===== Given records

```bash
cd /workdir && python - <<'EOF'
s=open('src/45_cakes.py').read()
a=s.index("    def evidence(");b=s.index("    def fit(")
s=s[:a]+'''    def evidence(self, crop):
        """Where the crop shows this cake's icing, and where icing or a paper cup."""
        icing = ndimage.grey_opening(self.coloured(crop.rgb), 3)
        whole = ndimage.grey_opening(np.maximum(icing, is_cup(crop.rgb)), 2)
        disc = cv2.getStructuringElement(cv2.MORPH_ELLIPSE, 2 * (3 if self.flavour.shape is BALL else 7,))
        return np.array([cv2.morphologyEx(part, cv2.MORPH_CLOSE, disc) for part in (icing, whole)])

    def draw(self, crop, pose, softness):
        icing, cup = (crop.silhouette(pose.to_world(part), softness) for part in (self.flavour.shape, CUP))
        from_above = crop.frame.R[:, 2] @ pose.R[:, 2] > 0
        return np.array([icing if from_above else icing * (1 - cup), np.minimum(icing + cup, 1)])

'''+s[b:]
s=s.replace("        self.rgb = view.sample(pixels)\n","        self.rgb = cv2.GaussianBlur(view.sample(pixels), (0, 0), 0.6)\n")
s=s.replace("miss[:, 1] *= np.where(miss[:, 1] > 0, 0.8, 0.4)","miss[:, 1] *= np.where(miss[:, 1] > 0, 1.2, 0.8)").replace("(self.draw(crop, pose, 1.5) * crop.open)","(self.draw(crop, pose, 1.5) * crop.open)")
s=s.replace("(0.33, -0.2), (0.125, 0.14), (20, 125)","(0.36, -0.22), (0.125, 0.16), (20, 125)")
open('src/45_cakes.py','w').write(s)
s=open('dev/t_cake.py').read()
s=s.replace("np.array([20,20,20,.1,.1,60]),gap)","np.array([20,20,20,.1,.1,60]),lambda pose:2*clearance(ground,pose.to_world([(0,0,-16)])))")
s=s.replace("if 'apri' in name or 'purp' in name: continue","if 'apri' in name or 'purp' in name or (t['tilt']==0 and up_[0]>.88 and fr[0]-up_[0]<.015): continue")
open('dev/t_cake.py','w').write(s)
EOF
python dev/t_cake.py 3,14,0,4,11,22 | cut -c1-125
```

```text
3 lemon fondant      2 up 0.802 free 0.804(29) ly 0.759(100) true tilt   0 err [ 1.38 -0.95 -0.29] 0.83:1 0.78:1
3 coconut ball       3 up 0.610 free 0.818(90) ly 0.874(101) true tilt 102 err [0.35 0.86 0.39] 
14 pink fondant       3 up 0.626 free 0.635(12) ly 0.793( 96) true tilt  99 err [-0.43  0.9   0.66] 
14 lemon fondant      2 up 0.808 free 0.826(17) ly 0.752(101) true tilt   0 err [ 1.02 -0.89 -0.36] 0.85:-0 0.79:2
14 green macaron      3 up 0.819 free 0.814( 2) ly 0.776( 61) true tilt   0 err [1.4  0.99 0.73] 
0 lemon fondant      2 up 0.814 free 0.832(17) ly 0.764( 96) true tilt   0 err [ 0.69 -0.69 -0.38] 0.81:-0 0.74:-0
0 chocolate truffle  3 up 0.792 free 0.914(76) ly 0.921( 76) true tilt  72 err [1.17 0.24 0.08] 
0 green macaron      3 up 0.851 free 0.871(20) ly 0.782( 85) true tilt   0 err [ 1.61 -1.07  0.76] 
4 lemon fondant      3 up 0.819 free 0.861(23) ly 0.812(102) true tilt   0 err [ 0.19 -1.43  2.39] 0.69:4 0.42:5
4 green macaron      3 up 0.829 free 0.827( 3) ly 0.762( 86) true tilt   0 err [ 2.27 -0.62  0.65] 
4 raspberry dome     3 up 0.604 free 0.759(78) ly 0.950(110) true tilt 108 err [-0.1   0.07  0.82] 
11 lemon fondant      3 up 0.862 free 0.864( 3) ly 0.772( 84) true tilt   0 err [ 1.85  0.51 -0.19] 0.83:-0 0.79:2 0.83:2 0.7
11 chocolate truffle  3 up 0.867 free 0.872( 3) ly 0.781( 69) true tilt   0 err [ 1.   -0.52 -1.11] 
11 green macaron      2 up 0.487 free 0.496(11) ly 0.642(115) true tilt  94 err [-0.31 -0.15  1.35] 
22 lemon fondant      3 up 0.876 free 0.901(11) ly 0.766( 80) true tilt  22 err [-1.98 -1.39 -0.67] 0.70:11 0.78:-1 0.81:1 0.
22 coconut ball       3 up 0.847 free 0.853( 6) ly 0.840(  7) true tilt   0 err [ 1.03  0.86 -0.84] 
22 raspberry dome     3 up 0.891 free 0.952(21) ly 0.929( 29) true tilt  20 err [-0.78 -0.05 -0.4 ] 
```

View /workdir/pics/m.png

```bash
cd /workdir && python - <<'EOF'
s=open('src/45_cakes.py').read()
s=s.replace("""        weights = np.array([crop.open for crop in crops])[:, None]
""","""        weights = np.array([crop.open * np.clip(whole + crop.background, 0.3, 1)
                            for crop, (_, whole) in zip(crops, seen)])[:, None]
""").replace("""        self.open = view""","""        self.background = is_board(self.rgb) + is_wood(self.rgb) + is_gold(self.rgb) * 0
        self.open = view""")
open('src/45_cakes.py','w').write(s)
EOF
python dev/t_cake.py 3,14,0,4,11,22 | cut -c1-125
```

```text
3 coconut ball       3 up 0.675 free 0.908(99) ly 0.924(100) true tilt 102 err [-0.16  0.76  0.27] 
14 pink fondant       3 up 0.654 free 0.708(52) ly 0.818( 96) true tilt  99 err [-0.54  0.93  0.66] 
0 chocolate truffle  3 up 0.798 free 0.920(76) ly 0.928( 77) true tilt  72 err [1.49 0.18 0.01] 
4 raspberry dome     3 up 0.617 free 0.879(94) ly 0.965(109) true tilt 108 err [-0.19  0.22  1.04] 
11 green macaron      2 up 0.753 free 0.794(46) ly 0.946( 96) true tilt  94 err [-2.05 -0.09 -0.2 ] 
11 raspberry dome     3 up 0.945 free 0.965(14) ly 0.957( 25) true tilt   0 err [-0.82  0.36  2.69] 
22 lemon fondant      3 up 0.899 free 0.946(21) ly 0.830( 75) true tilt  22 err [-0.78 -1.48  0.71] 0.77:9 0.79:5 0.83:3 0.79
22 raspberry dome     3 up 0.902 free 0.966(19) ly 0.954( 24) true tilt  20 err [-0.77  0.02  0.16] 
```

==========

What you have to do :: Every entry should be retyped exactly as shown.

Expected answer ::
```bash
cd /workdir && python - <<'EOF'
s=open('src/45_cakes.py').read()
a=s.index("    def evidence(");b=s.index("    def fit(")
s=s[:a]+'''    def evidence(self, crop):
        """Where the crop shows this cake's icing, and where icing or a paper cup."""
        icing = ndimage.grey_opening(self.coloured(crop.rgb), 3)
        whole = ndimage.grey_opening(np.maximum(icing, is_cup(crop.rgb)), 2)
        disc = cv2.getStructuringElement(cv2.MORPH_ELLIPSE, 2 * (3 if self.flavour.shape is BALL else 7,))
        return np.array([cv2.morphologyEx(part, cv2.MORPH_CLOSE, disc) for part in (icing, whole)])

    def draw(self, crop, pose, softness):
        icing, cup = (crop.silhouette(pose.to_world(part), softness) for part in (self.flavour.shape, CUP))
        from_above = crop.frame.R[:, 2] @ pose.R[:, 2] > 0
        return np.array([icing if from_above else icing * (1 - cup), np.minimum(icing + cup, 1)])

'''+s[b:]
s=s.replace("        self.rgb = view.sample(pixels)\n","        self.rgb = cv2.GaussianBlur(view.sample(pixels), (0, 0), 0.6)\n")
s=s.replace("miss[:, 1] *= np.where(miss[:, 1] > 0, 0.8, 0.4)","miss[:, 1] *= np.where(miss[:, 1] > 0, 1.2, 0.8)").replace("(self.draw(crop, pose, 1.5) * crop.open)","(self.draw(crop, pose, 1.5) * crop.open)")
s=s.replace("(0.33, -0.2), (0.125, 0.14), (20, 125)","(0.36, -0.22), (0.125, 0.16), (20, 125)")
open('src/45_cakes.py','w').write(s)
s=open('dev/t_cake.py').read()
s=s.replace("np.array([20,20,20,.1,.1,60]),gap)","np.array([20,20,20,.1,.1,60]),lambda pose:2*clearance(ground,pose.to_world([(0,0,-16)])))")
s=s.replace("if 'apri' in name or 'purp' in name: continue","if 'apri' in name or 'purp' in name or (t['tilt']==0 and up_[0]>.88 and fr[0]-up_[0]<.015): continue")
open('dev/t_cake.py','w').write(s)
EOF
python dev/t_cake.py 3,14,0,4,11,22 | cut -c1-125
```

```text
3 lemon fondant      2 up 0.802 free 0.804(29) ly 0.759(100) true tilt   0 err [ 1.38 -0.95 -0.29] 0.83:1 0.78:1
3 coconut ball       3 up 0.610 free 0.818(90) ly 0.874(101) true tilt 102 err [0.35 0.86 0.39] 
14 pink fondant       3 up 0.626 free 0.635(12) ly 0.793( 96) true tilt  99 err [-0.43  0.9   0.66] 
14 lemon fondant      2 up 0.808 free 0.826(17) ly 0.752(101) true tilt   0 err [ 1.02 -0.89 -0.36] 0.85:-0 0.79:2
14 green macaron      3 up 0.819 free 0.814( 2) ly 0.776( 61) true tilt   0 err [1.4  0.99 0.73] 
0 lemon fondant      2 up 0.814 free 0.832(17) ly 0.764( 96) true tilt   0 err [ 0.69 -0.69 -0.38] 0.81:-0 0.74:-0
0 chocolate truffle  3 up 0.792 free 0.914(76) ly 0.921( 76) true tilt  72 err [1.17 0.24 0.08] 
0 green macaron      3 up 0.851 free 0.871(20) ly 0.782( 85) true tilt   0 err [ 1.61 -1.07  0.76] 
4 lemon fondant      3 up 0.819 free 0.861(23) ly 0.812(102) true tilt   0 err [ 0.19 -1.43  2.39] 0.69:4 0.42:5
4 green macaron      3 up 0.829 free 0.827( 3) ly 0.762( 86) true tilt   0 err [ 2.27 -0.62  0.65] 
4 raspberry dome     3 up 0.604 free 0.759(78) ly 0.950(110) true tilt 108 err [-0.1   0.07  0.82] 
11 lemon fondant      3 up 0.862 free 0.864( 3) ly 0.772( 84) true tilt   0 err [ 1.85  0.51 -0.19] 0.83:-0 0.79:2 0.83:2 0.7
11 chocolate truffle  3 up 0.867 free 0.872( 3) ly 0.781( 69) true tilt   0 err [ 1.   -0.52 -1.11] 
11 green macaron      2 up 0.487 free 0.496(11) ly 0.642(115) true tilt  94 err [-0.31 -0.15  1.35] 
22 lemon fondant      3 up 0.876 free 0.901(11) ly 0.766( 80) true tilt  22 err [-1.98 -1.39 -0.67] 0.70:11 0.78:-1 0.81:1 0.
22 coconut ball       3 up 0.847 free 0.853( 6) ly 0.840(  7) true tilt   0 err [ 1.03  0.86 -0.84] 
22 raspberry dome     3 up 0.891 free 0.952(21) ly 0.929( 29) true tilt  20 err [-0.78 -0.05 -0.4 ] 
```

View /workdir/pics/m.png

```bash
cd /workdir && python - <<'EOF'
s=open('src/45_cakes.py').read()
s=s.replace("""        weights = np.array([crop.open for crop in crops])[:, None]
""","""        weights = np.array([crop.open * np.clip(whole + crop.background, 0.3, 1)
                            for crop, (_, whole) in zip(crops, seen)])[:, None]
""").replace("""        self.open = view""","""        self.background = is_board(self.rgb) + is_wood(self.rgb) + is_gold(self.rgb) * 0
        self.open = view""")
open('src/45_cakes.py','w').write(s)
EOF
python dev/t_cake.py 3,14,0,4,11,22 | cut -c1-125
```

```text
3 coconut ball       3 up 0.675 free 0.908(99) ly 0.924(100) true tilt 102 err [-0.16  0.76  0.27] 
14 pink fondant       3 up 0.654 free 0.708(52) ly 0.818( 96) true tilt  99 err [-0.54  0.93  0.66] 
0 chocolate truffle  3 up 0.798 free 0.920(76) ly 0.928( 77) true tilt  72 err [1.49 0.18 0.01] 
4 raspberry dome     3 up 0.617 free 0.879(94) ly 0.965(109) true tilt 108 err [-0.19  0.22  1.04] 
11 green macaron      2 up 0.753 free 0.794(46) ly 0.946( 96) true tilt  94 err [-2.05 -0.09 -0.2 ] 
11 raspberry dome     3 up 0.945 free 0.965(14) ly 0.957( 25) true tilt   0 err [-0.82  0.36  2.69] 
22 lemon fondant      3 up 0.899 free 0.946(21) ly 0.830( 75) true tilt  22 err [-0.78 -1.48  0.71] 0.77:9 0.79:5 0.83:3 0.79
22 raspberry dome     3 up 0.902 free 0.966(19) ly 0.954( 24) true tilt  20 err [-0.77  0.02  0.16] 
```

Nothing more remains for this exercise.